I use NFS roots for my hypervisors, and iSCSI for the VM storage. I previously didn’t have iSCSI in the mix and was just using qcow2 files on the NFS share, but that had some major performance problems when there was a lot of concurrent access to the share.
The hypervisors use iPXE to boot (mostly; one of them has gPXE on the NIC, so I didn’t need to have it boot to iPXE before the NFS boot).
In the past I have also use a purely iSCSI environment with the hypervisors using iPXE to boot from iSCSI. I moved away from it because it’s easier to maintain the single NFS root for all the hypervisors for updates and the like.

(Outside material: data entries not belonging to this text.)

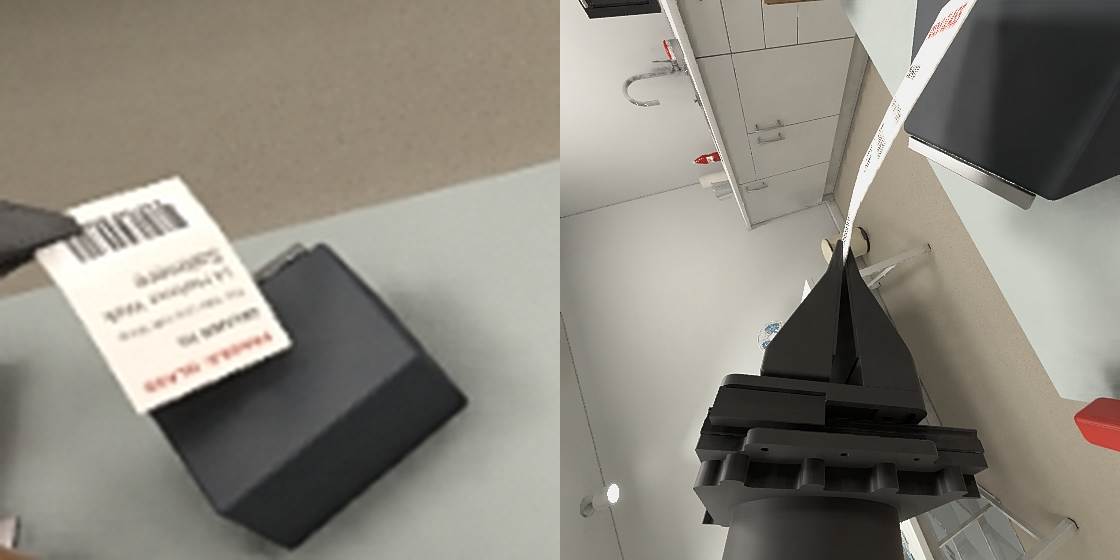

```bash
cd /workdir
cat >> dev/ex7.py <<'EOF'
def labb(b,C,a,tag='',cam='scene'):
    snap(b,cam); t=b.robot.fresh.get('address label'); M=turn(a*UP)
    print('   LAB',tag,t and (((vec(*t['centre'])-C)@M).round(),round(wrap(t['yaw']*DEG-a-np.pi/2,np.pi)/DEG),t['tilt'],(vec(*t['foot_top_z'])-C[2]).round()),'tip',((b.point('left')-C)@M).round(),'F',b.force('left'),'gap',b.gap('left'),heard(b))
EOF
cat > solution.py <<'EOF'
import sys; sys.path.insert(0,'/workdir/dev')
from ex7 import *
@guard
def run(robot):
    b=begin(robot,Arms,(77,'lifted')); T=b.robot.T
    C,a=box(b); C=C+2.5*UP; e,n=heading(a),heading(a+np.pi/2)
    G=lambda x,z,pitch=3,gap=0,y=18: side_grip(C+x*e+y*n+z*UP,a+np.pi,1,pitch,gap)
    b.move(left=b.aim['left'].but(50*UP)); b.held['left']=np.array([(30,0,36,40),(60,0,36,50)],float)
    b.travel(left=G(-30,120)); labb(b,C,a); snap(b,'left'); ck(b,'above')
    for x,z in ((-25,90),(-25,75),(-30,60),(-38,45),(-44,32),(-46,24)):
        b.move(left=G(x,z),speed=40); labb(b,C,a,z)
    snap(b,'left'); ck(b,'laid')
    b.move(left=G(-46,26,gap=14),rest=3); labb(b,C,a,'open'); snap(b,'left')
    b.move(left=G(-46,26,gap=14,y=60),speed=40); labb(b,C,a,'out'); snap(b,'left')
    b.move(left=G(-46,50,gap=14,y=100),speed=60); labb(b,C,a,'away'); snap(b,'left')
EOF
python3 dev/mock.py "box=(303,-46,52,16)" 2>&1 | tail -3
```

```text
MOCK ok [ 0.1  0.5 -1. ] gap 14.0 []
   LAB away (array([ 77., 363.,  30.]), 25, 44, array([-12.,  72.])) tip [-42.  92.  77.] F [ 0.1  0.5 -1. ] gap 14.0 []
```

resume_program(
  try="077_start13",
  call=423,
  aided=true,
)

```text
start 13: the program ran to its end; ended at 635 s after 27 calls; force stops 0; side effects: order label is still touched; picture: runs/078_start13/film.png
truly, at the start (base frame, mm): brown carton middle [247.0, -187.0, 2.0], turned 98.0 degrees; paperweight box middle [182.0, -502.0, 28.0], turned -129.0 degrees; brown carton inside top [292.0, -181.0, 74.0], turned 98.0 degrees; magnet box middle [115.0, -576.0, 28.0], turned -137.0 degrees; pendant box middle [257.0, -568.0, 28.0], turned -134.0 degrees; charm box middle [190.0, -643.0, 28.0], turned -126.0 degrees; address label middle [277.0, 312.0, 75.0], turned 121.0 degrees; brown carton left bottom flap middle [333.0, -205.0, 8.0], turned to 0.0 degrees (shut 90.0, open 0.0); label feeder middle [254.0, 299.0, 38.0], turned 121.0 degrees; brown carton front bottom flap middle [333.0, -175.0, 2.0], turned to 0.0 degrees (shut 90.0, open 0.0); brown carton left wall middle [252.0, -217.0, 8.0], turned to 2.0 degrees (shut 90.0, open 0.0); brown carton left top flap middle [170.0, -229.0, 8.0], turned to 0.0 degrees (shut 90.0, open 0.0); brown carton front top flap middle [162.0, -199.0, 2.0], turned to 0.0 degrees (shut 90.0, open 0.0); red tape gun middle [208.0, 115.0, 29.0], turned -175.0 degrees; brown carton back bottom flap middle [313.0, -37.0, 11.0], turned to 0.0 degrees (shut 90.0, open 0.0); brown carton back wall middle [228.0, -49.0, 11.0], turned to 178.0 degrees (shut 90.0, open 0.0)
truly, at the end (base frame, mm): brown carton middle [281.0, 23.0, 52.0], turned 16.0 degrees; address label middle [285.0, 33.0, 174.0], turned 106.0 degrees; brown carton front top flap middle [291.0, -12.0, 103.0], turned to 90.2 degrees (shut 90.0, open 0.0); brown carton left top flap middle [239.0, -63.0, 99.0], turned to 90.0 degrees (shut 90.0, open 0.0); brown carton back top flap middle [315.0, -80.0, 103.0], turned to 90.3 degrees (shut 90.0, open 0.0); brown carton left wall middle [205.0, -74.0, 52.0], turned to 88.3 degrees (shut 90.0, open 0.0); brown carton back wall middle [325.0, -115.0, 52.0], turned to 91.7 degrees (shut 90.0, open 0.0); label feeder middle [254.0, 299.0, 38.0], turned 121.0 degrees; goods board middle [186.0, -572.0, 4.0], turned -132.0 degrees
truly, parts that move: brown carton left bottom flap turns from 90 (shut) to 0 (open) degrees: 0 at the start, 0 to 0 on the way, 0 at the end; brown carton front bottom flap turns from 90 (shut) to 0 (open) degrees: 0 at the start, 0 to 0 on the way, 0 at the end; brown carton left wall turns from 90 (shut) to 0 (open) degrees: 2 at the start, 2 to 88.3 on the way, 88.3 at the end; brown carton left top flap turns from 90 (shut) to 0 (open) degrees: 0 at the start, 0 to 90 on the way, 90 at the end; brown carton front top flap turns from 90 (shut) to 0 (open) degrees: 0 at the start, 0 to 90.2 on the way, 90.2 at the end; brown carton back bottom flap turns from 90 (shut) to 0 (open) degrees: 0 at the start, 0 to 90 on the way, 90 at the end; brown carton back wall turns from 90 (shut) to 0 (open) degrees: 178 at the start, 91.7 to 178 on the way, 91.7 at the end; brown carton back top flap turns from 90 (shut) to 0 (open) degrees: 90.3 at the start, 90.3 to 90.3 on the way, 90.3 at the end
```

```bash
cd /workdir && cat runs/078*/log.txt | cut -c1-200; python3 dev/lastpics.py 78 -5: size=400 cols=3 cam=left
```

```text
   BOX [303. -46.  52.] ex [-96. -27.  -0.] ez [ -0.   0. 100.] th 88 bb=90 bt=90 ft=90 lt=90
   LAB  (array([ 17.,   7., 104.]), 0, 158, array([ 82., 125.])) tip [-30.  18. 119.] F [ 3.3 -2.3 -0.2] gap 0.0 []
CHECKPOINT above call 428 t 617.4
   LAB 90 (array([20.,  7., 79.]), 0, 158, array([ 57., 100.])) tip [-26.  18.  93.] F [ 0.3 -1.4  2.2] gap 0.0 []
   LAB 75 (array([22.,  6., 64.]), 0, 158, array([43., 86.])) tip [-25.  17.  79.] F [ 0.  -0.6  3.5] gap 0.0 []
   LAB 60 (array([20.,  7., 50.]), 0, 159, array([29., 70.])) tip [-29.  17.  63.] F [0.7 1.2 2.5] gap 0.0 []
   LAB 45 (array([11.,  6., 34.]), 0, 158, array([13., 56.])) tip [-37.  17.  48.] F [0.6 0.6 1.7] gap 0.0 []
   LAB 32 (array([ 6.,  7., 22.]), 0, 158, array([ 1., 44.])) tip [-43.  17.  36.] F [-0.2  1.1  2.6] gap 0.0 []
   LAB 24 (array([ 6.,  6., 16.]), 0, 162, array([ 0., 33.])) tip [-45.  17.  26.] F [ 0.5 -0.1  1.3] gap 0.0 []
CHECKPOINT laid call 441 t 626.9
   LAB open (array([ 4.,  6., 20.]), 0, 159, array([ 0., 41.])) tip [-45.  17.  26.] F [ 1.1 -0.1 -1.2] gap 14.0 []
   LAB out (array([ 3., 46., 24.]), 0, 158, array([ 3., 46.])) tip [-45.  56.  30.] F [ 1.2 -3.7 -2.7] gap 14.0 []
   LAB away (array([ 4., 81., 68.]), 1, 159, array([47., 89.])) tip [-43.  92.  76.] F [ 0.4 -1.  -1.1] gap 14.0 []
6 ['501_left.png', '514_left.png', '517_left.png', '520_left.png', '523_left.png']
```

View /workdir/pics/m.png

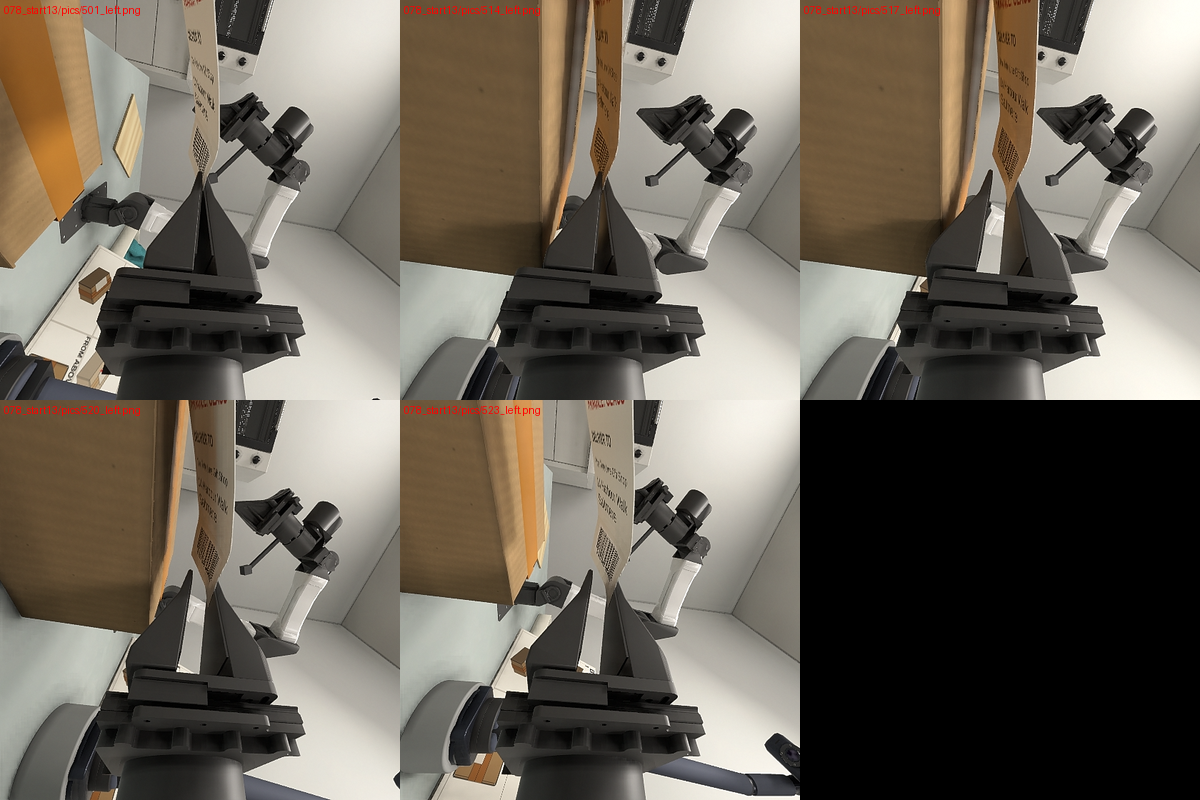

The servers use their built-in NIC’s PXE to load iPXE (I still haven’t yet figured out how to flash iPXE to a NIC), and then iPXE loads a boot script that boots from NFS.
Here is the most up-to-date version of the guide I used to learn how to NFS boot: https://www.server-world.info/en/note?os=CentOS_Stream_9&p=pxe&f=5 - this guide is for CentOS, so you will probably need to do a little more digging to find one for Debian (which is what Proxmox is built on).
iPXE is the another component: https://ipxe.org/
It’s worth pointing out that this was a steep learning curve for me, but I found it super worth it in the end. I have a pair of redundant identical servers that act as the “core” of my homelab, and everything else stores its shit on them.